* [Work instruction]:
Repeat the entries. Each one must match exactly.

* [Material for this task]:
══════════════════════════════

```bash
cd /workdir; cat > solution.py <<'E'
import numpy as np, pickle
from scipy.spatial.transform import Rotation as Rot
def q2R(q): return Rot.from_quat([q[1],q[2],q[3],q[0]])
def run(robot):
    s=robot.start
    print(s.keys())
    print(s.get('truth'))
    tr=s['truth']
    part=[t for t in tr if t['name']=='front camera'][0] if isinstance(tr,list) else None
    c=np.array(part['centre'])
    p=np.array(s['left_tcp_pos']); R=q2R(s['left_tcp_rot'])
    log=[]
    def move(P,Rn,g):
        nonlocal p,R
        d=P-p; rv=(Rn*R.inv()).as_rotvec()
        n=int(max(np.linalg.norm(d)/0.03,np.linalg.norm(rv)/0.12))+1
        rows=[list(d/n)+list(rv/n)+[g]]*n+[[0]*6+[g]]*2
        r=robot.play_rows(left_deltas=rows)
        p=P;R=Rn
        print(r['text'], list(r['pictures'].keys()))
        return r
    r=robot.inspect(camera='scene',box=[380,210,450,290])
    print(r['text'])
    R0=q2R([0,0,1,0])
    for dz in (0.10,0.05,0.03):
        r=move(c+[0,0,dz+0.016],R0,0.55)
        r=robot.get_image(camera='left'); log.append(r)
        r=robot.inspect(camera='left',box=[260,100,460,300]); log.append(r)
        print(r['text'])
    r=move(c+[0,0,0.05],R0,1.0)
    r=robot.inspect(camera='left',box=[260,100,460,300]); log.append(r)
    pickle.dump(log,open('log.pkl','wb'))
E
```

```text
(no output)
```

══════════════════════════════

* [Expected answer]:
```bash
cd /workdir; cat > solution.py <<'E'
import numpy as np, pickle
from scipy.spatial.transform import Rotation as Rot
def q2R(q): return Rot.from_quat([q[1],q[2],q[3],q[0]])
def run(robot):
    s=robot.start
    print(s.keys())
    print(s.get('truth'))
    tr=s['truth']
    part=[t for t in tr if t['name']=='front camera'][0] if isinstance(tr,list) else None
    c=np.array(part['centre'])
    p=np.array(s['left_tcp_pos']); R=q2R(s['left_tcp_rot'])
    log=[]
    def move(P,Rn,g):
        nonlocal p,R
        d=P-p; rv=(Rn*R.inv()).as_rotvec()
        n=int(max(np.linalg.norm(d)/0.03,np.linalg.norm(rv)/0.12))+1
        rows=[list(d/n)+list(rv/n)+[g]]*n+[[0]*6+[g]]*2
        r=robot.play_rows(left_deltas=rows)
        p=P;R=Rn
        print(r['text'], list(r['pictures'].keys()))
        return r
    r=robot.inspect(camera='scene',box=[380,210,450,290])
    print(r['text'])
    R0=q2R([0,0,1,0])
    for dz in (0.10,0.05,0.03):
        r=move(c+[0,0,dz+0.016],R0,0.55)
        r=robot.get_image(camera='left'); log.append(r)
        r=robot.inspect(camera='left',box=[260,100,460,300]); log.append(r)
        print(r['text'])
    r=move(c+[0,0,0.05],R0,1.0)
    r=robot.inspect(camera='left',box=[260,100,460,300]); log.append(r)
    pickle.dump(log,open('log.pkl','wb'))
E
```

```text
(no output)
```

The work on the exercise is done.